Hoe verloopt taalontwikkeling bij kinderen?
Taalontwikkeling is een bijzonder proces dat aan de ene kant wordt aangedreven door een aangeboren aanleg die het kind heeft op alle ontwikkelingsdomeinen, en aan de andere kant wordt gestimuleerd door taalaanbod uit de omgeving. Ongeacht cultuur of taal verloopt de taalontwikkeling volgens bepaalde 'mijlpalen'. In dit artikel lopen we stap voor stap de taalontwikkeling bij langs.
Prelinguale/Preverbale fase (0-12 maanden)
Taalontwikkeling begint al direct na de geboorte. Baby's communiceren door te huilen. Tussen de 6 en 24 weken oud maakt je kind de eerste geluidjes. 'Ah', 'eh', 'oh' en 'uh' zijn het makkelijkst. Vanaf 6 maanden combineert hij klinkers en medeklinkers ('mamama', 'dadada', 'wadada') waarbij de intonatie wisselt. Dit wordt ook wel brabbelen genoemd. Na 8 maanden begrijpt je baby het verband tussen zijn gedrag/communicatie en jouw reactie, onder andere door te kijken en te wijzen.
Vroeg linguale fase (12 maanden-2,5 jaar)
Rond de 12 maanden spreekt je kind zijn eerste woordjes uit.

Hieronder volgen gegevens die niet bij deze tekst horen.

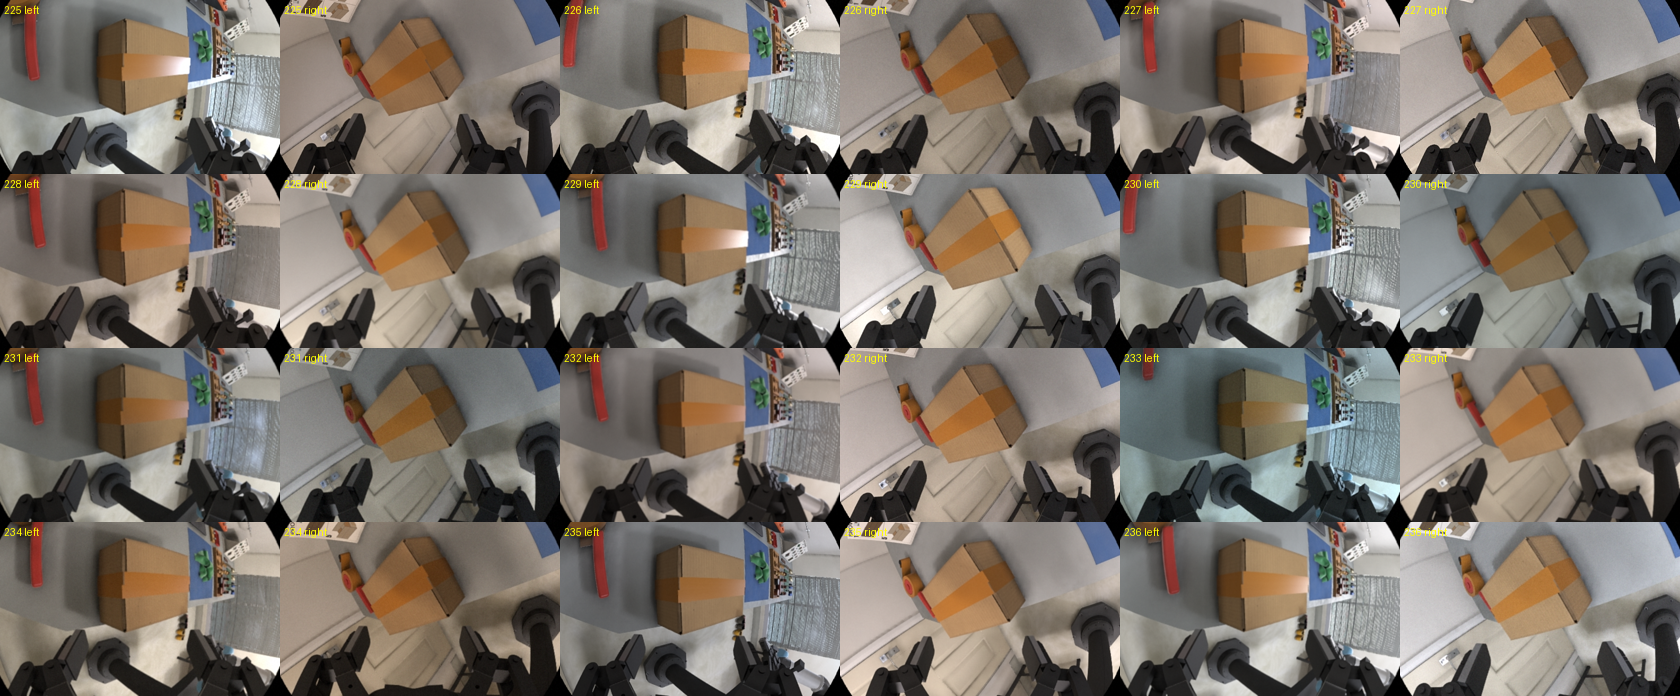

Maar de woordenschat is nog klein. Iedere man is 'papa', ieder voertuig is 'auto'. Veel woorden worden nog niet goed uitgesproken of er worden moeilijke klanken weggelaten. 'School' wordt 'sool' en 'sorry' wordt 'solly'. Langzaamaan breidt de woordenschat zich uit en worden woorden samengevoegd tot zinnetjes van twee tot drie woorden. Een kind van 18 maanden gebruikt gemiddeld 50 woorden. Op tweejarige leeftijd is dit gegroeid tot gemiddeld 200 woorden.
Differentiatiefase (2,5-5 jaar)
Vanaf 2,5 jaar komt je kind in de differentiatiefase en kan hij steeds meer dingen duidelijk maken met taal. Ingewikkelde klanken, zoals /r/, en samengestelde klanken (/sch/ en /kl/) worden makkelijker en het kind wordt steeds beter verstaanbaar. Ook worden zinnen langer: een kind van 3 produceert zinnen van gemiddeld 3-5 woorden. Een jaar later zijn dit 4-6 woorden en wordt de opbouw wat complexer. Ook groeit de woordenschat extreem snel en gebruikt het kind vervoegingen, verkleinwoorden en bijvoeglijke naamwoorden. Bovendien kan het kind steeds meer grammaticale regels toepassen. Als gevolg kunnen ze gaan 'overreguleren': ze passen de regels toe in situaties waar dit niet nodig is ('hij loopte').
Voltooiingsfase (5-9 jaar)
In de voltooiingsfase wordt de taal 'afgemaakt'. Je kind bezit alle bouwstenen die het nodig heeft en kan nu de puntjes op de i zetten. Over het algemeen kan het kind alle ingewikkelde klanken uitspreken, al wordt dit af en toe bemoeilijkt door het wisselen van de tanden. Daarnaast denken kinderen meer na over taal, waardoor ze creatiever kunnen worden in hun taalgebruik.
Logopedie
Heb je het idee dat je kind achterloopt in zijn taalontwikkeling? Dat betekent niet direct dat er sprake is van een taalontwikkelingsstoornis. Bovengenoemde leeftijden zijn enkel een gemiddelde. Ieder kind ontwikkelt zich op zijn eigen tempo. Dat geldt ook voor taal. Toch is het belangrijk om bij twijfel aan de bel te trekken. Om meer inzicht te krijgen in de taalontwikkeling van je kind kun je online de SNEL-test uitvoeren. Daarnaast is het goed om een logopedist in te schakelen. Die kan vaststellen of er daadwerkelijk sprake is van een taalontwikkelingsstoornis en, indien nodig, actie ondernemen.